I was standing in church, one of a handful of white faces amidst a sea of darker.  It was praise and worship time, my main reason for ever attending any church service.  (First is worship, second is community, third for the stories the pastor tells, fourth for the occasional doughnut, and fifth is for the actual sermon – sorry.  It’s not that God doesn’t speak to me through the sermon, because He does.  It’s just that normally, if I want to hear from God, I close the door to my bedroom, find my journal, turn on some worship music and then start praying.  Sometimes I pull out my Bible.  After that, I call (or, usually, grab coffee with) some of my wiser friends.  Wisdom and advice is always more easily swallowed with a cup of coffee (or, in my case a cambrick) in hand. )

So, anyway, I was one sweaty (it wasn’t fall yet, and temperatures were still above the 100’s) white face in a sea of non-sun-burning faces in church. And we were singing, thanking God that, like the wind beneath an eagle’s wings, He lifts us up above the storm.  I don’t remember the exact song actually – just that image.  And I remember praying, “God, just walk with me through the storm.  I want to feel everything.  I don’t want to escape life’s bumps and bruises.  Just walk with me.”

Silly me!  That was at the start of the hardest year of my life to date.

Why on earth would anyone pray that silly prayer?  “Don’t lift me above the storm God, I want to experience it, I want to be bumped and bruised and broken and tossed about.”  Sounds painful.  It IS painful.
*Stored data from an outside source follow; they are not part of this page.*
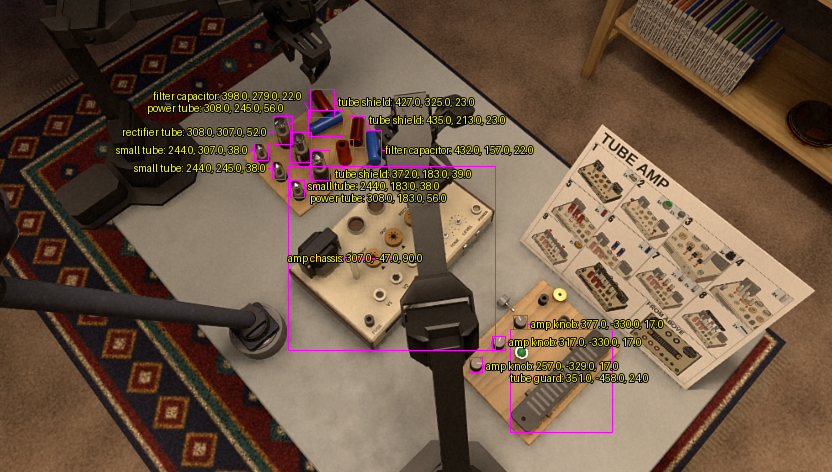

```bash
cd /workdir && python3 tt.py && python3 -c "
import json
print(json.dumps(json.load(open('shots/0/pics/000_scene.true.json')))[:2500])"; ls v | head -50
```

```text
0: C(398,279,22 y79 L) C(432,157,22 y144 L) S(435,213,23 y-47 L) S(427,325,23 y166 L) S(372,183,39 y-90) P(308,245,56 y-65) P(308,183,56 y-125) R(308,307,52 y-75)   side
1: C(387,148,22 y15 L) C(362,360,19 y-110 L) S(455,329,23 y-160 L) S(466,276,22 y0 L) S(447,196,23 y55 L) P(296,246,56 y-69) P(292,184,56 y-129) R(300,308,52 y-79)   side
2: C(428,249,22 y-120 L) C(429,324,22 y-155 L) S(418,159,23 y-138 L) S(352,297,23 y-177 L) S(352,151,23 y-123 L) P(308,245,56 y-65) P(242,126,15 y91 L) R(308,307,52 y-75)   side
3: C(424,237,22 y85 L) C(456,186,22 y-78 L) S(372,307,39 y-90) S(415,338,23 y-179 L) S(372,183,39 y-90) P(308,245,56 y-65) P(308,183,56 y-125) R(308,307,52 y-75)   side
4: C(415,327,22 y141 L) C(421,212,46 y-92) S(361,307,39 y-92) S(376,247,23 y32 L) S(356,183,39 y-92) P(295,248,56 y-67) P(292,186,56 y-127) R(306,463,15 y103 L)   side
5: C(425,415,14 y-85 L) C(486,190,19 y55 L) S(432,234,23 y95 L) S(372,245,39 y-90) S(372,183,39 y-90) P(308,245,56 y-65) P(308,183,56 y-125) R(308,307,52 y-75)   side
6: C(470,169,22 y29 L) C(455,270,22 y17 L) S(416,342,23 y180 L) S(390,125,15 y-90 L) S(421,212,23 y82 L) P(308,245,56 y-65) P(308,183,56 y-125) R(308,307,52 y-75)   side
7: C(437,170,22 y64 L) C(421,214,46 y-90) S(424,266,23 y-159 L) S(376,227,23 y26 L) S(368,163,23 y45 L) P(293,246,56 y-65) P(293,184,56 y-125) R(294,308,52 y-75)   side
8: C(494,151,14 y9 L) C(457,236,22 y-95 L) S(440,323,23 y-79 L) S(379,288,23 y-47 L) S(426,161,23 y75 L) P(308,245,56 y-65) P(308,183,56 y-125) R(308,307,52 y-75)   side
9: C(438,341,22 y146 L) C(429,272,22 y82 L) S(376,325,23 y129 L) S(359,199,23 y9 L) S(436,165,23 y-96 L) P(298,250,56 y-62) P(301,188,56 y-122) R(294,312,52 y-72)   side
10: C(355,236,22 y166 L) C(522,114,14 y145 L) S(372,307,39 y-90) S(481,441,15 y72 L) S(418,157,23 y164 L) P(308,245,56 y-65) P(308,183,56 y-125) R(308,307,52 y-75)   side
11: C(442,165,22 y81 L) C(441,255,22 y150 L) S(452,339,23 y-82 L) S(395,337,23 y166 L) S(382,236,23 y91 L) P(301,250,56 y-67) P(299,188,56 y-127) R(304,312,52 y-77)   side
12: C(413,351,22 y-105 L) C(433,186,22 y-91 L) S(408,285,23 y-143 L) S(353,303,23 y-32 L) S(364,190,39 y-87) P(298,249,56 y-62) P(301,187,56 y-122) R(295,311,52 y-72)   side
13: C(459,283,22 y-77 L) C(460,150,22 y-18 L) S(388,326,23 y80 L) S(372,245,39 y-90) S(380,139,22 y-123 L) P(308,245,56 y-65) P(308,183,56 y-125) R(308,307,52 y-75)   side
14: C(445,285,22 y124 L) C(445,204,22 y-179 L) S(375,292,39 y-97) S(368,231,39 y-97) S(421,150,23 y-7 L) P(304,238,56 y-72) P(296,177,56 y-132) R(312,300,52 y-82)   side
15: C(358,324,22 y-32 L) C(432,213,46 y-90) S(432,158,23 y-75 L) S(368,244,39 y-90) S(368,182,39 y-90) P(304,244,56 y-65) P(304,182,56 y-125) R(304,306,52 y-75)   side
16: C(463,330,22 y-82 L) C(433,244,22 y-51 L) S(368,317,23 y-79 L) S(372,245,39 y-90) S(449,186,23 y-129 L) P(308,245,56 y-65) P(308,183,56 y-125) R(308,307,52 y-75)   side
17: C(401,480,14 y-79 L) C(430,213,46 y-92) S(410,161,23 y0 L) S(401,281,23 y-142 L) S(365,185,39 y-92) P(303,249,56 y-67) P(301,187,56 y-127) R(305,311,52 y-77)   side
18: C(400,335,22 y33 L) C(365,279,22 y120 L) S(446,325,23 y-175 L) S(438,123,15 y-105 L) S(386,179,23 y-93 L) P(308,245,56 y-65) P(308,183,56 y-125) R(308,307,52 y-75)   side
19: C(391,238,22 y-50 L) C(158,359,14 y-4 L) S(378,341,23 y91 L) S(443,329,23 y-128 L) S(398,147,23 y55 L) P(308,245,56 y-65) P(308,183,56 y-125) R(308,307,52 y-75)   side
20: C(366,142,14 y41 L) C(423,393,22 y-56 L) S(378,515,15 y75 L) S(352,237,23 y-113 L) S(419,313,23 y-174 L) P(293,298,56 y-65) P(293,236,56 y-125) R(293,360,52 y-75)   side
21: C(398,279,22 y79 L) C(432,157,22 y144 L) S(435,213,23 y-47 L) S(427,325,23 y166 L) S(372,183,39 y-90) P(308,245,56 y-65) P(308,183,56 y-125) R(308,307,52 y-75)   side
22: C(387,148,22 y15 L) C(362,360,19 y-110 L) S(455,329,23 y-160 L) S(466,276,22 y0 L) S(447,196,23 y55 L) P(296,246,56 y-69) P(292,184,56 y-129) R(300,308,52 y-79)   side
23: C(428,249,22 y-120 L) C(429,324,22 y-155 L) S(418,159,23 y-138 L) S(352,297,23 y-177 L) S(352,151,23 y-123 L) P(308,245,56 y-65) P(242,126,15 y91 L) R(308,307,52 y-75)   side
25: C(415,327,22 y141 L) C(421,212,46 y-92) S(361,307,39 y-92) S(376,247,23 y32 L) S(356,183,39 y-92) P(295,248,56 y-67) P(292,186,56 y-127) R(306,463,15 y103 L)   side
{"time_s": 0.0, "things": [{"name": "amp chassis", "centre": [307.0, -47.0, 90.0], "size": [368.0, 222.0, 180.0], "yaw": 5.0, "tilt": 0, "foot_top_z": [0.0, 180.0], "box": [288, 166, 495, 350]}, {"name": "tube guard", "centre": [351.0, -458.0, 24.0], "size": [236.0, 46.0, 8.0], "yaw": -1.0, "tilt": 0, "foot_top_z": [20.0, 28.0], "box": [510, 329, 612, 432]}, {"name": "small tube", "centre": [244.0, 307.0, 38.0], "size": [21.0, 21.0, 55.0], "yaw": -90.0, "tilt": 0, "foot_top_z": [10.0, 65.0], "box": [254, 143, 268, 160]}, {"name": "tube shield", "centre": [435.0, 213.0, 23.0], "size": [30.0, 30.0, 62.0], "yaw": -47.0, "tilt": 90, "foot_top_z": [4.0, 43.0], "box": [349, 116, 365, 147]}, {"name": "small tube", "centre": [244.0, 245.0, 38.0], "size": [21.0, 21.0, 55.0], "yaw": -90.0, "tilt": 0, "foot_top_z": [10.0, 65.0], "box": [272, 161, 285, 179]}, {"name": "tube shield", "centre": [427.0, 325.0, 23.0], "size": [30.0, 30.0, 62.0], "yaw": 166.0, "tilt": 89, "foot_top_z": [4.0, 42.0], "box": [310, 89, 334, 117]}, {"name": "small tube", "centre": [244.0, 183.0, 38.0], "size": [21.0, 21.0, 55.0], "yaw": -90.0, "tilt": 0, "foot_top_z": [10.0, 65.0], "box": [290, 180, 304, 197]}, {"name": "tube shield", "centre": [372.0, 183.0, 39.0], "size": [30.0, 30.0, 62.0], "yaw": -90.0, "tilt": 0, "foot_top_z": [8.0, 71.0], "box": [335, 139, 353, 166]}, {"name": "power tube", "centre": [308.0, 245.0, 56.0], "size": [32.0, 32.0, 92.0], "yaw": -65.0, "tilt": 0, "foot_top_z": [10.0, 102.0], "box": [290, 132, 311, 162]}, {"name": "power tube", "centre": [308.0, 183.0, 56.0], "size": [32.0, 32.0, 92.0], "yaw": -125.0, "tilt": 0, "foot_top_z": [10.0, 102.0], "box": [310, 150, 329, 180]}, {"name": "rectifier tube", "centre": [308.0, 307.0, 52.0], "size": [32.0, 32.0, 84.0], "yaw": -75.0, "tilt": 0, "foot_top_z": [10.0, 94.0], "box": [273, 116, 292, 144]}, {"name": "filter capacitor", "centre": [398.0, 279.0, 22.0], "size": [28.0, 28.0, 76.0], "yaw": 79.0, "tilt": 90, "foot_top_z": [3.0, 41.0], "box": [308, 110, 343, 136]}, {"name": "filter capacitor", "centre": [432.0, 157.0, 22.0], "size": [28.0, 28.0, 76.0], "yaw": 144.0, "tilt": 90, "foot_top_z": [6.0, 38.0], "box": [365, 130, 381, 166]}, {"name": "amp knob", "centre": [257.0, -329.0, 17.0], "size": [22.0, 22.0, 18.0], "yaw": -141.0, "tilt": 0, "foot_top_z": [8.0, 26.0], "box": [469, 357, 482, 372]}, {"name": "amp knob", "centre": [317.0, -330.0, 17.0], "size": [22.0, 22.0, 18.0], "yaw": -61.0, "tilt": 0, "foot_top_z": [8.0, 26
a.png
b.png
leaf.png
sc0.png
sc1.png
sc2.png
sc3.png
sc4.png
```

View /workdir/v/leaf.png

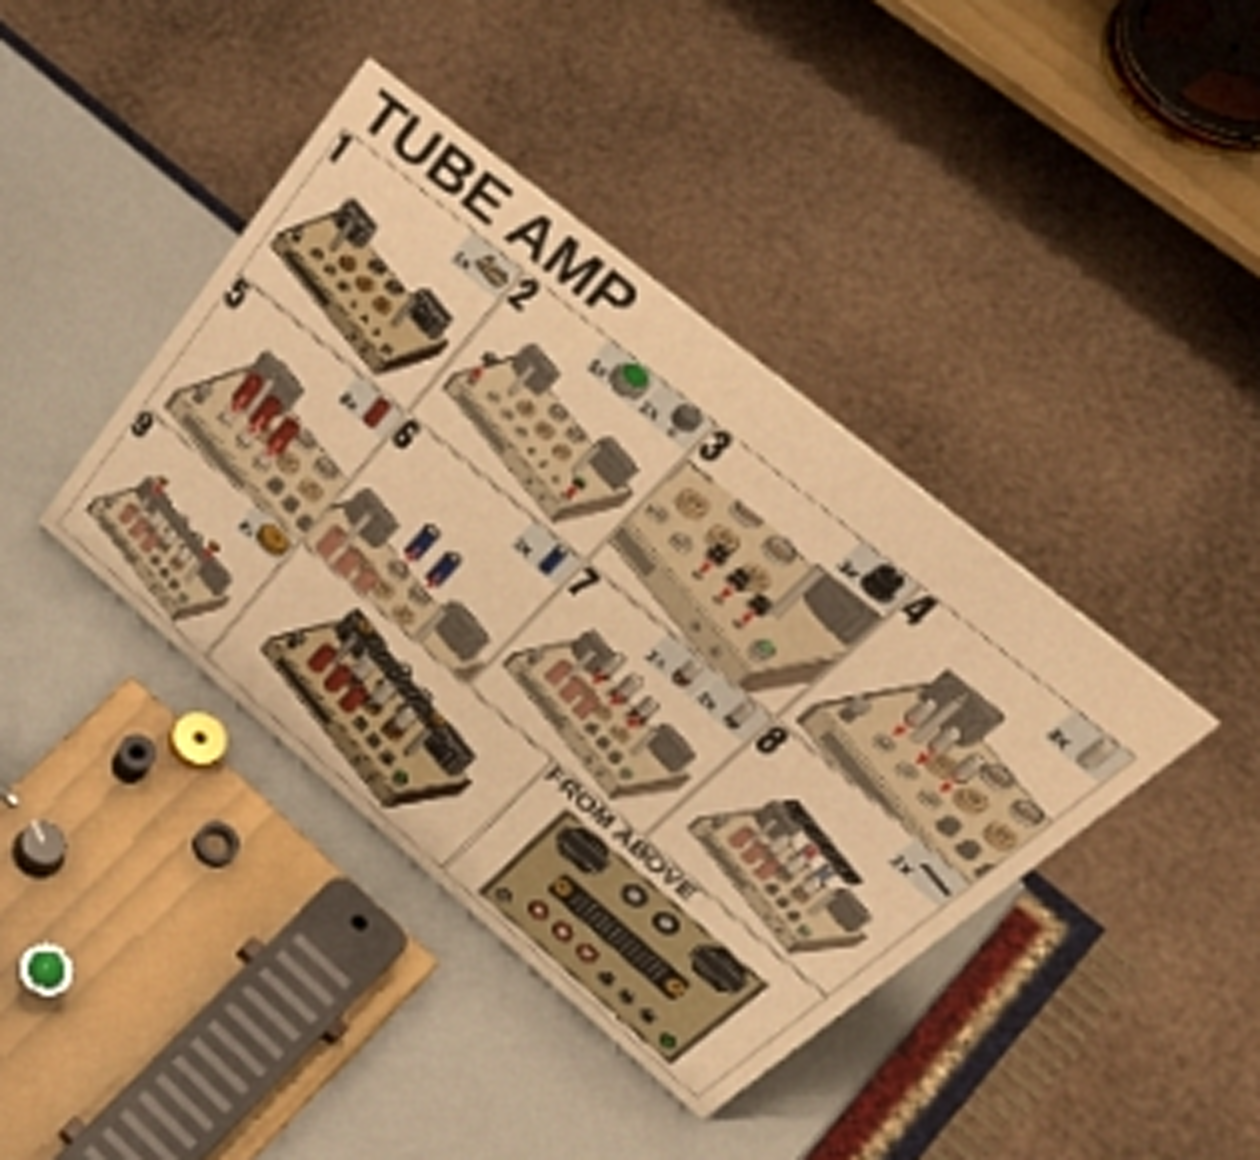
But by that point in my life I knew enough to know that God often does His best work in the smack middle of our pain.  And I desired God to do His best work in me.

I also knew that I wanted to experience life  – all of it.  Including the pain of the storms the song was talking about.  I didn’t want to just glide above them, I wanted to be down in them, feeling the roller coaster waves beneath my feet.  Thrilling in the ride and risks and healing that would be taking place.  I didn’t want God to protect me from this life.  I wanted to KNOW all of it, that I might know Him better, that I might share Him better with others.

But, you know what?  I don’t think I needed to pray that prayer.  I mean, yes, I did.  My heart needed to tell God where I was with Him; that I trusted Him to take care of me no matter what.

But I didn’t need to pray that prayer because God doesn’t do that – lift us up above a storm.  I was right – God walks with us, side-by-side through the storm.  Sometimes He stops us and surrounds us with His body, protecting us from some airborne shrapnel, but for the most part, we get to feel everything.  That’s kinda part of the point of this life – to experience it.  Somewhere along the line of growing up in a very Christian environment, I picked up the idea that God’s protection means that He’ll keep you from feeling too much pain.  That you’ll never get depressed because of Him.  Yeah, that’s not how God works.  Him walking beside you does NOT mean He keeps those emotions away.  Him walking beside you means He’ll help you manage those emotions, that you don’t have to be overcome or ruled by them. But He still wants you to feel the emotions He placed inside us, that respond to the situations we are in, that we might get to know Him better.

The more you live life with someone, the better you get to know them.  So, live life with God.  Get to know Him.   Don’t be afraid of the storms that come, He’s with you.  Don’t get bored during the gentle, quiet times of calm, He’s still with you.